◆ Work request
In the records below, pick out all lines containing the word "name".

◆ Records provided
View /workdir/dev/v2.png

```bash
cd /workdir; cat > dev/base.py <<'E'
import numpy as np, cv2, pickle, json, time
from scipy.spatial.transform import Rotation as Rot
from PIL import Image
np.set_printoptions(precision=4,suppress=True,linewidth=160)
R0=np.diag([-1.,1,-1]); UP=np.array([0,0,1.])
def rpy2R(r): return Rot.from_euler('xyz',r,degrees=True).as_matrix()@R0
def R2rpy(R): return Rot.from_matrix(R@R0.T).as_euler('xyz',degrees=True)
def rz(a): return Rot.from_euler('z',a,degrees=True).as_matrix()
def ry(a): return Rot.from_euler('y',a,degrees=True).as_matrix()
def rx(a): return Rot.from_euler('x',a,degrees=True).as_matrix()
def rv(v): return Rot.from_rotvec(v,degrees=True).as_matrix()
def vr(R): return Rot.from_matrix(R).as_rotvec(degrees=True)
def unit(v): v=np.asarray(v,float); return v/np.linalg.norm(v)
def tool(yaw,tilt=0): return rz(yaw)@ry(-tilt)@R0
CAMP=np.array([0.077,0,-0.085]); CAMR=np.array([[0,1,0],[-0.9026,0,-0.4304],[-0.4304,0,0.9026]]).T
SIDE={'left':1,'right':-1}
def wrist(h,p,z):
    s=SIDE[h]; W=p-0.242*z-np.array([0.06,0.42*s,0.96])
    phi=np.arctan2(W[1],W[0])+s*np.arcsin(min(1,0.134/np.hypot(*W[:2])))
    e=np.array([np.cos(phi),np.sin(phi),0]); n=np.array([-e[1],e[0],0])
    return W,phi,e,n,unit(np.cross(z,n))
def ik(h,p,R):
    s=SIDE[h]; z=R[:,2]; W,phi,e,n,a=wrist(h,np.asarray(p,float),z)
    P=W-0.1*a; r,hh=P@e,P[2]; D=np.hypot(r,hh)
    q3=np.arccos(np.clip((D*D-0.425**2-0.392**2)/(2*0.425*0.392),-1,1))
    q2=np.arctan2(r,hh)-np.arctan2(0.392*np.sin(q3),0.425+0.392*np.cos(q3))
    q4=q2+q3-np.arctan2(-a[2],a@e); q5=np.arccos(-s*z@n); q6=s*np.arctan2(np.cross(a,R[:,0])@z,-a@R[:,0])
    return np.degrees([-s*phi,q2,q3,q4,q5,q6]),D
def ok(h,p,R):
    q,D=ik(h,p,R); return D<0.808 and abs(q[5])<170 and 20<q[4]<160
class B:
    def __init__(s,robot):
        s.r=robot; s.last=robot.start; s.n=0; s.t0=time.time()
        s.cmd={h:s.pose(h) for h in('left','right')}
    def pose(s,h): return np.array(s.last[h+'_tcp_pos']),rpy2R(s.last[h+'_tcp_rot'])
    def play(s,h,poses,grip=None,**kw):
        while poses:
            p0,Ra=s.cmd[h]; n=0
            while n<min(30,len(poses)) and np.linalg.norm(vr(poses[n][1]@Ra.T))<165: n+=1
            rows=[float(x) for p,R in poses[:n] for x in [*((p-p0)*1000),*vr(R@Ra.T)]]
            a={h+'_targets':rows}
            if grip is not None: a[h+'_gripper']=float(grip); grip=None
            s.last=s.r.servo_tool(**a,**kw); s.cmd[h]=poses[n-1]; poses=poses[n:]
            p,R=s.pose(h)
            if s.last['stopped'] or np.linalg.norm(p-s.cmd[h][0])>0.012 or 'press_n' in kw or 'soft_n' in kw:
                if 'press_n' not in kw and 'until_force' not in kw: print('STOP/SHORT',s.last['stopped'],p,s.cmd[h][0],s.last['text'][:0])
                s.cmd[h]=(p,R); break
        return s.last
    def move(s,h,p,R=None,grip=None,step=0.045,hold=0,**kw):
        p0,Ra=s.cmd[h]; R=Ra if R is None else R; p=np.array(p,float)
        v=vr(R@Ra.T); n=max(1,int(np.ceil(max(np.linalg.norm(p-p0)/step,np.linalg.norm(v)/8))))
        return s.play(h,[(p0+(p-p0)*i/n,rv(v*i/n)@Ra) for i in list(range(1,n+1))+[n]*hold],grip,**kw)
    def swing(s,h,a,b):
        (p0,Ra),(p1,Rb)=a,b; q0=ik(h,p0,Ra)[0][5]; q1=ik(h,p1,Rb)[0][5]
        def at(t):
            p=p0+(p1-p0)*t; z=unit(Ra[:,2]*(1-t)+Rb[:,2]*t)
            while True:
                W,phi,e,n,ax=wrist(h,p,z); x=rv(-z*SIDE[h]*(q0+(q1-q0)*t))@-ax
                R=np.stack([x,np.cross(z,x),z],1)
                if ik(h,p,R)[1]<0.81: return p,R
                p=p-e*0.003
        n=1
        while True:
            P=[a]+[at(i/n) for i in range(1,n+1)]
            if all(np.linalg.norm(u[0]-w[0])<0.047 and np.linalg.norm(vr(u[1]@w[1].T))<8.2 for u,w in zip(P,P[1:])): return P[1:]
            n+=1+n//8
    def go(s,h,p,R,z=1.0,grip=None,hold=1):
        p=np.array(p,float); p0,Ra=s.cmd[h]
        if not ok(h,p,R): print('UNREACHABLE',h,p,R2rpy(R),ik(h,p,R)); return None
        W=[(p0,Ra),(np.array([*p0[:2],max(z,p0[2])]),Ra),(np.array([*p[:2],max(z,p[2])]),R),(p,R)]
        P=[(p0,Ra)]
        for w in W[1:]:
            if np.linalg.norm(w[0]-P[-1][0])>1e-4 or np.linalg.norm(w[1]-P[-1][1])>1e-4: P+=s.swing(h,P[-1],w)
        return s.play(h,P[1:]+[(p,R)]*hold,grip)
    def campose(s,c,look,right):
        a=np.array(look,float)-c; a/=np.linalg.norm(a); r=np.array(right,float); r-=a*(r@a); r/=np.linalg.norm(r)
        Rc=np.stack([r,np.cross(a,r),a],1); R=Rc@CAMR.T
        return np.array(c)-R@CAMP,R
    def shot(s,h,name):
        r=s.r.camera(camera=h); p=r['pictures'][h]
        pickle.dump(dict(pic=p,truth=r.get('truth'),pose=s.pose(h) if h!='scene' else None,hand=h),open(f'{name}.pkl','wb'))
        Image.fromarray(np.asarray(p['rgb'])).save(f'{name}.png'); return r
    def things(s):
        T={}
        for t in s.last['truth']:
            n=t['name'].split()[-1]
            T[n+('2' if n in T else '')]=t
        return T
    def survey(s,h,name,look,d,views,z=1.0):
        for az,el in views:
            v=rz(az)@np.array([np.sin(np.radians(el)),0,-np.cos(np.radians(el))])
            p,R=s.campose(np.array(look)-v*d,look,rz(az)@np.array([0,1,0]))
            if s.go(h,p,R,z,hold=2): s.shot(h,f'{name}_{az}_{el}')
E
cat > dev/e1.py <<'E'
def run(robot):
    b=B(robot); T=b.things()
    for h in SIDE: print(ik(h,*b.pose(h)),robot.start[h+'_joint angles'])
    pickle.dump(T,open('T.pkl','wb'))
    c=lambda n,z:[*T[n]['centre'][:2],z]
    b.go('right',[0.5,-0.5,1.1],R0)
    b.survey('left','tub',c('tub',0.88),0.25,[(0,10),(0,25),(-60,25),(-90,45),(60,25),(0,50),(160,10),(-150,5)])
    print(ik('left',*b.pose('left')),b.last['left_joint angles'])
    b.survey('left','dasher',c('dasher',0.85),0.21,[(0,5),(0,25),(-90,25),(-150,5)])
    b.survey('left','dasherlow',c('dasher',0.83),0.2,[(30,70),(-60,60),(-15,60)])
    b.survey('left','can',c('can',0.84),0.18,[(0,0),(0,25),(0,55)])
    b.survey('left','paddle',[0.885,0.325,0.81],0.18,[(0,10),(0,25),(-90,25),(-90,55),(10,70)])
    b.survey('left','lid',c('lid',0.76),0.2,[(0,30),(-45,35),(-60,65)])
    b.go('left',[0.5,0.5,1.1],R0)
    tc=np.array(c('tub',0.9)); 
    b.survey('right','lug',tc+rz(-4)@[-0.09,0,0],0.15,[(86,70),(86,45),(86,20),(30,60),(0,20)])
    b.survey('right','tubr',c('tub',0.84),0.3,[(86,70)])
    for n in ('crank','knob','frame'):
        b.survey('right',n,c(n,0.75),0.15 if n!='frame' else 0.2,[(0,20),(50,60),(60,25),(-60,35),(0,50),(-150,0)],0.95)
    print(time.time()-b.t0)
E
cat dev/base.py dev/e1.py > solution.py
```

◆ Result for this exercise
    def shot(s,h,name):
        pickle.dump(dict(pic=p,truth=r.get('truth'),pose=s.pose(h) if h!='scene' else None,hand=h),open(f'{name}.pkl','wb'))
        Image.fromarray(np.asarray(p['rgb'])).save(f'{name}.png'); return r
            n=t['name'].split()[-1]
    def survey(s,h,name,look,d,views,z=1.0):
            if s.go(h,p,R,z,hold=2): s.shot(h,f'{name}_{az}_{el}')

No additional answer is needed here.